I'm trying to check if the difference between two Timestamp columns in Pandas is greater than n
seconds. I don't actually care about the difference. I just want to know if it's greater than n
seconds, and I could also limit n
to a range between, let's say, 1 to 60.
Sounds easy, right?
This question has many valuable answers outlining how to do that.

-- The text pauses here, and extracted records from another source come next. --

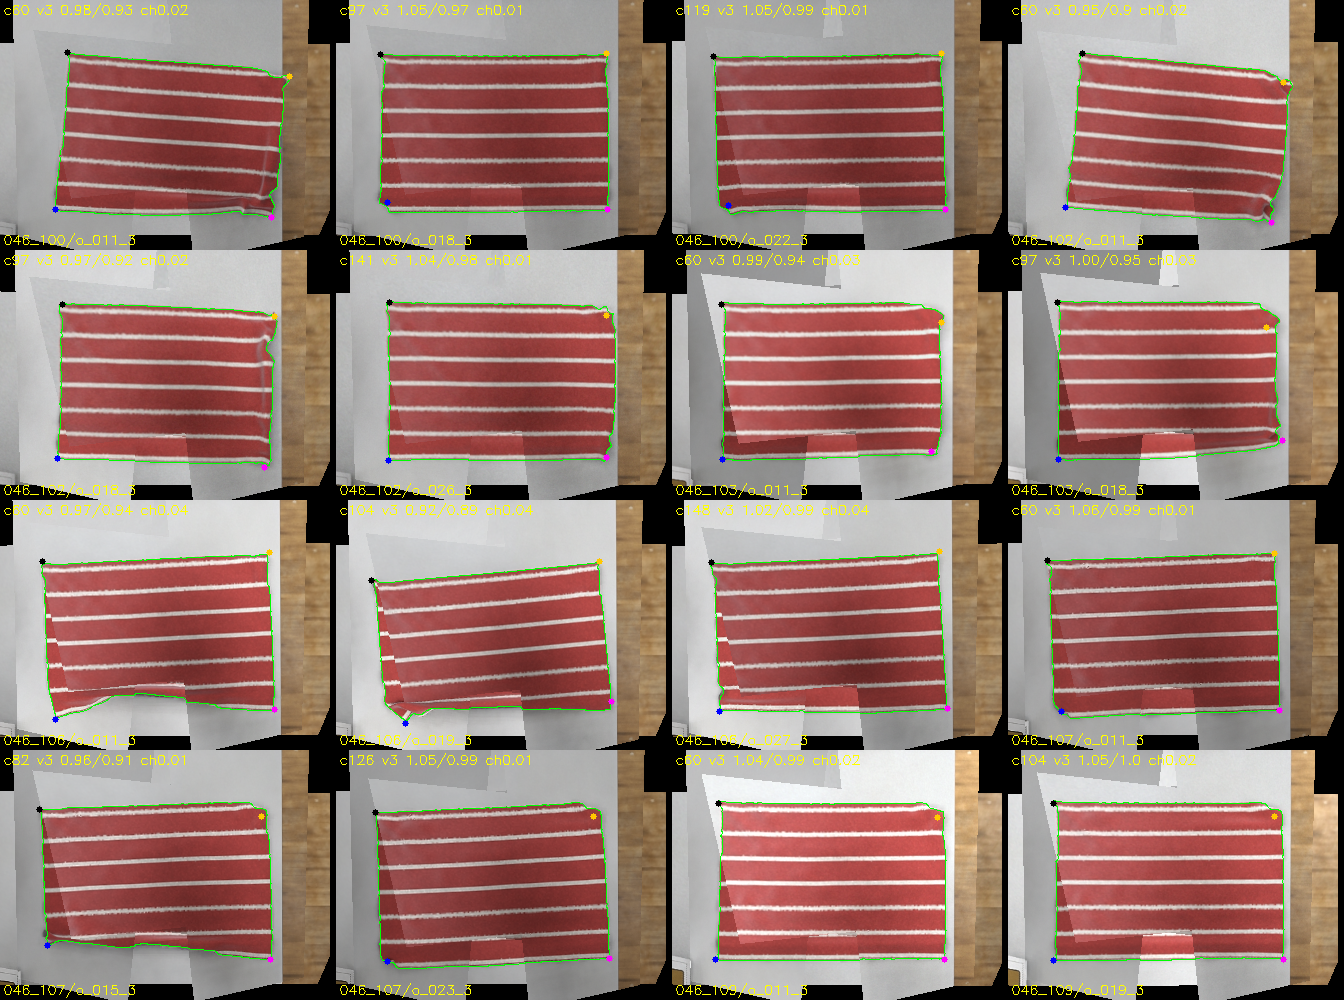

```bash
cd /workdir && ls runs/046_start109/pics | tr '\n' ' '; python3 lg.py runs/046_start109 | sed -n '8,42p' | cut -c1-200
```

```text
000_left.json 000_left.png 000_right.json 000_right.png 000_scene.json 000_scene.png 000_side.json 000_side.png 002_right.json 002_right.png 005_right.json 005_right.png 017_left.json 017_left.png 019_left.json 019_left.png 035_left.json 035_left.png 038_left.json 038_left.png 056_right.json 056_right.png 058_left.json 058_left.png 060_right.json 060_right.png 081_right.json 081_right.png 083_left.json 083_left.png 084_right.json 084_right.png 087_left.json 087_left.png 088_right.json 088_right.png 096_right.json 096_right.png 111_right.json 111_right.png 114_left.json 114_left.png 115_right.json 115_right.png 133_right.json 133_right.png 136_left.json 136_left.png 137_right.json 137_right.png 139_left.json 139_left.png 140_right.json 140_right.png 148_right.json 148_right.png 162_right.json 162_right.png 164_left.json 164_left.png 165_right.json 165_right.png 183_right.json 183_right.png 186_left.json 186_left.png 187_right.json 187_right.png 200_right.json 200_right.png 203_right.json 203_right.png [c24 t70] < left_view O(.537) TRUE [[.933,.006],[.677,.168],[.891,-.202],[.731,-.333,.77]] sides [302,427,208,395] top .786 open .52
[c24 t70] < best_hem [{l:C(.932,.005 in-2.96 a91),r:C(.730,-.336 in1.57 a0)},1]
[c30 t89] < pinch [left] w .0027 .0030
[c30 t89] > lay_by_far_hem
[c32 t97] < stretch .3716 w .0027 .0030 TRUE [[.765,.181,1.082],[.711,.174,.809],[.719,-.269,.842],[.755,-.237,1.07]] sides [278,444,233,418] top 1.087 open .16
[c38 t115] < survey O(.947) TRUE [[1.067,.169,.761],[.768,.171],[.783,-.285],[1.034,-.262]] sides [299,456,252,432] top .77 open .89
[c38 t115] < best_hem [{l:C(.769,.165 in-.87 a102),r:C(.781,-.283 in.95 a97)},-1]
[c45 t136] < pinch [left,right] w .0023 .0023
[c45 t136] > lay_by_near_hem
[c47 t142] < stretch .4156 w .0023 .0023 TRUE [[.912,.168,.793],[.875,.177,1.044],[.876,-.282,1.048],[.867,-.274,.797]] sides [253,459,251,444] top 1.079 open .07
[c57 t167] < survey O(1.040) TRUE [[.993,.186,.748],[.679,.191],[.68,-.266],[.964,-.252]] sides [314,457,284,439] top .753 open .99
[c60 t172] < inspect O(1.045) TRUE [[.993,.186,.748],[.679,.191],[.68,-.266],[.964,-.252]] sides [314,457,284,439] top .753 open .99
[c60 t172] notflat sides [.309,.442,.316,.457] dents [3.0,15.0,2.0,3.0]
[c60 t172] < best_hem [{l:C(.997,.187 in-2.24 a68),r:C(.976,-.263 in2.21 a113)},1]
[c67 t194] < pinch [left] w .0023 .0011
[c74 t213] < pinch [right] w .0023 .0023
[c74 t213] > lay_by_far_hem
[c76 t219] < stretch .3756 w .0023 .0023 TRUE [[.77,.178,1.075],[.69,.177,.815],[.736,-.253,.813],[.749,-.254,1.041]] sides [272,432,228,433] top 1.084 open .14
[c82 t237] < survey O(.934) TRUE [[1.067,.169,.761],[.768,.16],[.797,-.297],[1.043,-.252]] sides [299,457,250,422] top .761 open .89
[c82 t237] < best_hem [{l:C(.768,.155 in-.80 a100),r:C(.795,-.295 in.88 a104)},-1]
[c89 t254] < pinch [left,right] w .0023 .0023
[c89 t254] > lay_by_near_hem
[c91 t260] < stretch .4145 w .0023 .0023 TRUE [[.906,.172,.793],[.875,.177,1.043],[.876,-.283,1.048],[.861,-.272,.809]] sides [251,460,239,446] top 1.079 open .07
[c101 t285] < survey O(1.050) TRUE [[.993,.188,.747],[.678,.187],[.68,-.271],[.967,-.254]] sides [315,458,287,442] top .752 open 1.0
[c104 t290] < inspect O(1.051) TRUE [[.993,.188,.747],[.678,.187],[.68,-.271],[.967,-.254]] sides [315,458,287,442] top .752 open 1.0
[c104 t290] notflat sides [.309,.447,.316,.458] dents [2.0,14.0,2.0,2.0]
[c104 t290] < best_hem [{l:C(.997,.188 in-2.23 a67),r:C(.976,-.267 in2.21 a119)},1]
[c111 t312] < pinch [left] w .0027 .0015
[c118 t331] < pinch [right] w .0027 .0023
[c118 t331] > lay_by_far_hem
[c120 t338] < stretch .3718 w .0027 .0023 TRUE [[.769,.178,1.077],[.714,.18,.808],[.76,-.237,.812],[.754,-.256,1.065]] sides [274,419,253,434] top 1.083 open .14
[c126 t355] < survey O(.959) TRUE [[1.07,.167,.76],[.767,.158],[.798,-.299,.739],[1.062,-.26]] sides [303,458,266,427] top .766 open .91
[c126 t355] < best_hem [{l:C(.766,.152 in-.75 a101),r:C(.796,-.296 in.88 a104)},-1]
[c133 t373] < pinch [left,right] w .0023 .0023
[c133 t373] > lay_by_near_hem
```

The problem: For reasons outside of my control, the difference between the two timestamps may be quite large, and that's why I'm running into an integer overflow.
Here's a MCVE:
import pandas as pd
import pandas.testing
dataframe = pd.DataFrame(
{
"historic": [pd.Timestamp("1900-01-01T00:00:00+00:00")],
"futuristic": [pd.Timestamp("2200-01-01T00:00:00+00:00")],
}
)
# Goal: Figure out if the difference between
# futuristic and historic is > n seconds, i.e.:
# futuristic - historic > n
number_of_seconds = 1
dataframe["diff_greater_n"] = (
dataframe["futuristic"] - dataframe["historic"]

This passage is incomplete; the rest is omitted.